North Arrow extends loan deal with Anglo Celtic


VANCOUVER, British Columbia, Feb. 18 2022 (GLOBE NEWSWIRE) — North Arrow Minerals Inc. (TSXV-NAR) (“North arrow“) announces that it has agreed with Anglo Celtic Exploration Ltd (“Anglo Celtic”) to extend for one year the term of a $400,000 unsecured loan (the “Loan”) provided to North Arrow and announced for the first time the February 17, 2021. Pursuant to the amendment to the loan agreement (the “Agreement”), the revised date by which any outstanding balance on the loan must be repaid in full is February 16, 2023. All other terms and conditions relating to the loan and the agreement remain the same. . In consideration for the Loan Extension Agreement, North Arrow will issue Anglo Celtic 1,000,000 equity warrants (the “Bonus Warrants”). Each Warrant will entitle Anglo Celtic to purchase one common share (a “Warrant Share”) at a price of $0.12 for a period of 24 months from the date of issue of the Bonus Warrants . The issuance of the Bonus Warrants is subject to final approval by the TSX Venture Exchange. The Bonus Warrants and all Warrant Shares issued will be subject to a statutory hold period under applicable securities law, which will expire four months + one day after the issue date of the Warrants bonuses.

Anglo Celtic is a private company controlled by D. Grenville Thomas, director of North Arrow, and is therefore a “related party” of North Arrow within the meaning of the multilateral instrument 61-101. Protection of holders of minority securities in special transactions (“MI 61-101”). The issuance of the Bonus Warrants to Anglo Celtic and the amendment to the Agreement each constitute a “related party transaction”, as defined in NI 61-101. The transactions will be exempt from the formal valuation and minority shareholder approval requirements of NI 61-101, as neither the fair market value of the shares issued under the agreement nor the consideration paid therefor will exceed 25% of North Arrow’s market cap. Prior to the receipt of the Bonus Warrants and Warrant Shares, Anglo Celtic and D. Grenville Thomas hold a total of 12,560,035 ordinary shares of North Arrow, representing approximately 10.4% of the issued and outstanding share capital of North Arrow.

North Arrow’s exploration programs are conducted under the direction of Kenneth Armstrong, P.Geo., President and Chief Executive Officer of North Arrow and Qualified Person under NI 43-101. Mr. Armstrong has reviewed and approved the technical content of this press release.

About North Arrow Minerals

North Arrow is a Canada-based exploration company focused on identifying and evaluating diamond exploration opportunities in Canada. North Arrow’s management, board of directors and advisors have significant and successful experience in the global diamond industry. North Arrow’s most advanced diamond project is the Q1-4 diamond deposit at the Naujaat Project (NU), where a $5.6m 2,000 tonne bulk sample is currently undergoing final processing and recovery of diamonds. North Arrow has also discovered and is evaluating diamondiferous kimberlites at the Pikoo (SK), Mel (NU), Loki (TNO) and LDG JV (TNO) projects.

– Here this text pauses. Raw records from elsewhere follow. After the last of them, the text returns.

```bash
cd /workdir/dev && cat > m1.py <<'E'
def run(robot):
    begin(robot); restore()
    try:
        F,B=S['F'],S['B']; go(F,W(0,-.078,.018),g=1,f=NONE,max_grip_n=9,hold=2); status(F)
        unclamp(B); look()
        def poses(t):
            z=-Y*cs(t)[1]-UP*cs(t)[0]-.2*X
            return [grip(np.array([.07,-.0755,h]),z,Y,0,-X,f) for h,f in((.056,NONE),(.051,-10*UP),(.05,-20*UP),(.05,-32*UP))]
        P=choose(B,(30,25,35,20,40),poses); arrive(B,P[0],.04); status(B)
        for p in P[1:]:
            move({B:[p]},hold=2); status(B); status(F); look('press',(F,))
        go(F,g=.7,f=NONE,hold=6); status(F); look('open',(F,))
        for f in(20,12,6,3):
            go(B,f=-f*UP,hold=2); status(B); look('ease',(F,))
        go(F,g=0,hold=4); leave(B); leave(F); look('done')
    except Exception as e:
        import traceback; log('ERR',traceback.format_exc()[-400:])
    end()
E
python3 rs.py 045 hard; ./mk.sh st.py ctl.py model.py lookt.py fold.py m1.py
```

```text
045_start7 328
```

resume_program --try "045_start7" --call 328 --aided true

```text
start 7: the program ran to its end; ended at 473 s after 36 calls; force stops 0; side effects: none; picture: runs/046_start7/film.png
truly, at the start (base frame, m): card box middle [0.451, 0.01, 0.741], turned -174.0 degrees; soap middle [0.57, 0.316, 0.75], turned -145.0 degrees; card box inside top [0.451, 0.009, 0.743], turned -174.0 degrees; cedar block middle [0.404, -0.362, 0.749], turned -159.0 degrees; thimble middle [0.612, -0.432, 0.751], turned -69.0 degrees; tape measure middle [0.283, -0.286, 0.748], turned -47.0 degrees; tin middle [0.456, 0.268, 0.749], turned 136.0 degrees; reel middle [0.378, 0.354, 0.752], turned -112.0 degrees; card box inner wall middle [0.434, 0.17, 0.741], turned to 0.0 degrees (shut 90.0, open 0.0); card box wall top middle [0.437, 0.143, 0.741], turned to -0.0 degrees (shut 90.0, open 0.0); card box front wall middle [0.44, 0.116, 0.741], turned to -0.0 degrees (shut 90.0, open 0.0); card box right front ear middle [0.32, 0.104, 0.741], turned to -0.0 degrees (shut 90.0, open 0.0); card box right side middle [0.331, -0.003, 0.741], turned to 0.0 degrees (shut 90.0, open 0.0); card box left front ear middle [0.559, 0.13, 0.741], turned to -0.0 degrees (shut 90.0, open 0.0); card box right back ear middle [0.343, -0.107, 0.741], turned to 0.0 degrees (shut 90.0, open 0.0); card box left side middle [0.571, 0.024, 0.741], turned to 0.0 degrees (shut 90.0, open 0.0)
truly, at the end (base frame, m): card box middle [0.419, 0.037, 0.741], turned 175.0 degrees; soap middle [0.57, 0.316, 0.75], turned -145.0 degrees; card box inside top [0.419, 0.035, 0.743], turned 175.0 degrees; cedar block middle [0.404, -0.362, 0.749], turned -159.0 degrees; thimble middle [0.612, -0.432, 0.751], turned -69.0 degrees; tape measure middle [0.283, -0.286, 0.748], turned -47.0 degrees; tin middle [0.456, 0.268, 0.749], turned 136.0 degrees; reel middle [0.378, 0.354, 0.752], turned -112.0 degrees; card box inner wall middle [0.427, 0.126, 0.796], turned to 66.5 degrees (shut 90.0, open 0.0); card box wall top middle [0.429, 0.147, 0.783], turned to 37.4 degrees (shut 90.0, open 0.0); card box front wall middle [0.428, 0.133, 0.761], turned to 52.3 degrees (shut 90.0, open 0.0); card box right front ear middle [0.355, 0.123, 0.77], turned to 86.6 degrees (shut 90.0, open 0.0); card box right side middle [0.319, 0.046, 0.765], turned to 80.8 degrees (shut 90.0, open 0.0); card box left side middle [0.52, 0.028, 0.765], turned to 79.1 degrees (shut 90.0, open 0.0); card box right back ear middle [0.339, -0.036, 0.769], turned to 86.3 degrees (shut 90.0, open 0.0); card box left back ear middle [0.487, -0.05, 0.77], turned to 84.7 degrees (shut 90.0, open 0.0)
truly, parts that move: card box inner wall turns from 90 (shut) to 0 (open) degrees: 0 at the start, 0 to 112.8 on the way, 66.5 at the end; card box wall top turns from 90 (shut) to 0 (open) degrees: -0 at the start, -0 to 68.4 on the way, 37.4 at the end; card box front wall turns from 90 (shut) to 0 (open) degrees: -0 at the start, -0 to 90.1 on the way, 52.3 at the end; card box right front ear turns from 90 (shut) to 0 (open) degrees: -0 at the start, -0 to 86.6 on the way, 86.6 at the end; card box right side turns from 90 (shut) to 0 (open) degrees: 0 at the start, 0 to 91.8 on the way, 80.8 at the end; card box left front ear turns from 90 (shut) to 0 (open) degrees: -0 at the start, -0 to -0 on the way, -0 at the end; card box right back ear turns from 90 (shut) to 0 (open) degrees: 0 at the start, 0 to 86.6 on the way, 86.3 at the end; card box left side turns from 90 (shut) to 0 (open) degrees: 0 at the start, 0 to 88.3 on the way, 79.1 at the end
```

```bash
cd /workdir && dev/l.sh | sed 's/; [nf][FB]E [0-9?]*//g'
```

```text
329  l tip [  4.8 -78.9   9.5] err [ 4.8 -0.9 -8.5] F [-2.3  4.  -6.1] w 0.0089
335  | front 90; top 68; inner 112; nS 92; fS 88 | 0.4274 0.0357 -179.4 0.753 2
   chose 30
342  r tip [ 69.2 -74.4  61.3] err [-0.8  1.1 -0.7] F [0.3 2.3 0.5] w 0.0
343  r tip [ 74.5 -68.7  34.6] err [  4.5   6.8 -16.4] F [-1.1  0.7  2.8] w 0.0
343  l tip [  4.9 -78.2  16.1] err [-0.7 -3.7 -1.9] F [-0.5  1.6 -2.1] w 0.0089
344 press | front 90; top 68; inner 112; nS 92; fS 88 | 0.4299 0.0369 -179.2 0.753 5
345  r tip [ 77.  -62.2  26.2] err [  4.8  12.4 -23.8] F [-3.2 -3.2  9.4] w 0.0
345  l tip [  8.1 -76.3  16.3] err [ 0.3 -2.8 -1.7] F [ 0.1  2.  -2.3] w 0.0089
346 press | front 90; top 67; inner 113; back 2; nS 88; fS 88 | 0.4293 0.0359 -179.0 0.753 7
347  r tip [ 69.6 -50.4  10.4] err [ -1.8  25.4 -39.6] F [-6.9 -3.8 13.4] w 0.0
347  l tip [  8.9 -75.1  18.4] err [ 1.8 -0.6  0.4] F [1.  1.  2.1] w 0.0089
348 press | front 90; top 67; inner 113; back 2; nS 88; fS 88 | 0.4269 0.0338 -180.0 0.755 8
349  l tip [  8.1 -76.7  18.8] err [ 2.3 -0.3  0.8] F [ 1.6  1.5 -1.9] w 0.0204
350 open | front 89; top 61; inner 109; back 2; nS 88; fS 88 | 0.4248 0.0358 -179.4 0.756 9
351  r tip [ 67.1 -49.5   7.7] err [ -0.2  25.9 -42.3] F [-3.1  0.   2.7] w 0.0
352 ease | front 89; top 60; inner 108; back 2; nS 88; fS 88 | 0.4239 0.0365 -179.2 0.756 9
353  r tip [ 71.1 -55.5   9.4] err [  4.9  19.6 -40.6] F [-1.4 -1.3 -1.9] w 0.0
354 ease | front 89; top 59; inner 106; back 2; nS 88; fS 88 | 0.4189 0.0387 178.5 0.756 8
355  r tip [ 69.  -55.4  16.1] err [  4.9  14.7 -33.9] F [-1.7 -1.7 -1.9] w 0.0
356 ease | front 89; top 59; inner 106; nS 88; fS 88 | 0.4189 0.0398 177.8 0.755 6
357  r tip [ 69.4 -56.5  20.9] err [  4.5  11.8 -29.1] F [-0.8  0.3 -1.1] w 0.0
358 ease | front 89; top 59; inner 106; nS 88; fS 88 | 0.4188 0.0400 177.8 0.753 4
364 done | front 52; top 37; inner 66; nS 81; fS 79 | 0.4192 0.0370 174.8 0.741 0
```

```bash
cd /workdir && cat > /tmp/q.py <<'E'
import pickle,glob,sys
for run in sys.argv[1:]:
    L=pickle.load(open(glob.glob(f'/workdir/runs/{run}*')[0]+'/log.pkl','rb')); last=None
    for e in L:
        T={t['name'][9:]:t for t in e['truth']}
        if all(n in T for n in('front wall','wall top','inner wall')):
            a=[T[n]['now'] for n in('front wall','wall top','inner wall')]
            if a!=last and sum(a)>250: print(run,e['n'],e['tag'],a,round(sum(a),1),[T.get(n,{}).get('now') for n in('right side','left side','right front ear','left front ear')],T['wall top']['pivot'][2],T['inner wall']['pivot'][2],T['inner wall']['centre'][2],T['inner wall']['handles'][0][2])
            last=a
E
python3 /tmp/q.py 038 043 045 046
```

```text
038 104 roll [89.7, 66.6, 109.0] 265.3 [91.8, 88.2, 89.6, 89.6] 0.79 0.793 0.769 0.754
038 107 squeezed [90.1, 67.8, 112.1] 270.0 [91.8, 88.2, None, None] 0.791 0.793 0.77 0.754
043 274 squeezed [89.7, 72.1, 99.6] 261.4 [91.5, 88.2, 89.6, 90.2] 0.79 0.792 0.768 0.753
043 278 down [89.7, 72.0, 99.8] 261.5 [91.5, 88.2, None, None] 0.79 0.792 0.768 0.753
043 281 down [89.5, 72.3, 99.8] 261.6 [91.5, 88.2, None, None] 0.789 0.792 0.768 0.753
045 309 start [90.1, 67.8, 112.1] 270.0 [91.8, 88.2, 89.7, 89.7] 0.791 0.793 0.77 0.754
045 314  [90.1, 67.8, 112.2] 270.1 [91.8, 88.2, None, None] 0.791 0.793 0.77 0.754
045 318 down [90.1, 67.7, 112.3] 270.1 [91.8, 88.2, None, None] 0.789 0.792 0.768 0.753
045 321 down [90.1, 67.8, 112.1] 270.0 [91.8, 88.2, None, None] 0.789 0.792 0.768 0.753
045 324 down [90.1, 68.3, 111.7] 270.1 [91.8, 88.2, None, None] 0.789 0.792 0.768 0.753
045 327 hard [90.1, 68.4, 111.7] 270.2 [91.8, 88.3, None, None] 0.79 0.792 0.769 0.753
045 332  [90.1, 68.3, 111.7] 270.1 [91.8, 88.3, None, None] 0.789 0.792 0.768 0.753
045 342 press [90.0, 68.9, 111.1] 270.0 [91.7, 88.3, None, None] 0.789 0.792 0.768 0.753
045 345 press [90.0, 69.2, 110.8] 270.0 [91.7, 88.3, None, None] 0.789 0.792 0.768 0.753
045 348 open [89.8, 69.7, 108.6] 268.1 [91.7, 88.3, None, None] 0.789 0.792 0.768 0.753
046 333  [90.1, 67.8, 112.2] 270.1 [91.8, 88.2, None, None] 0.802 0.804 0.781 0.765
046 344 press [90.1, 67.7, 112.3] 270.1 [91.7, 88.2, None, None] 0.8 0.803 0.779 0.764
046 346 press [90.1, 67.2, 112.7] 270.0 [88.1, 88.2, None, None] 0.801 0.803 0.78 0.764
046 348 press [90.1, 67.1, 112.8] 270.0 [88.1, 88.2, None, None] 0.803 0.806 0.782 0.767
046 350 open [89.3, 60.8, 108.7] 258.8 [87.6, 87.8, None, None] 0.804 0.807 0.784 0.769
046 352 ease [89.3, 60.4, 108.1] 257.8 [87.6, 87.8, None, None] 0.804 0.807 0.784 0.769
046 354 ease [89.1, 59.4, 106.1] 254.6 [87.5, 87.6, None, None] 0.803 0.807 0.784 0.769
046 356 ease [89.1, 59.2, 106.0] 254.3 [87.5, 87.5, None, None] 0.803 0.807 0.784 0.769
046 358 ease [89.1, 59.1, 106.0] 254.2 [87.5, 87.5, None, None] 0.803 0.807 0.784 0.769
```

North Arrow also owns a 100% interest in the Hope Bay Oro (NU) gold project, located approximately 3 km north of Agnico Eagle’s Doris gold mine.

North Arrow Minerals Inc.

/s/ “Kenneth A. Armstrong”
Kenneth Armstrong
President and CEO

For more information, please contact:
Ken Armstrong
Tel: 604-668-8355 or 604-668-8354

Neither the TSX Venture Exchange nor its Regulation Services Provider accepts responsibility
for the adequacy or accuracy of this release.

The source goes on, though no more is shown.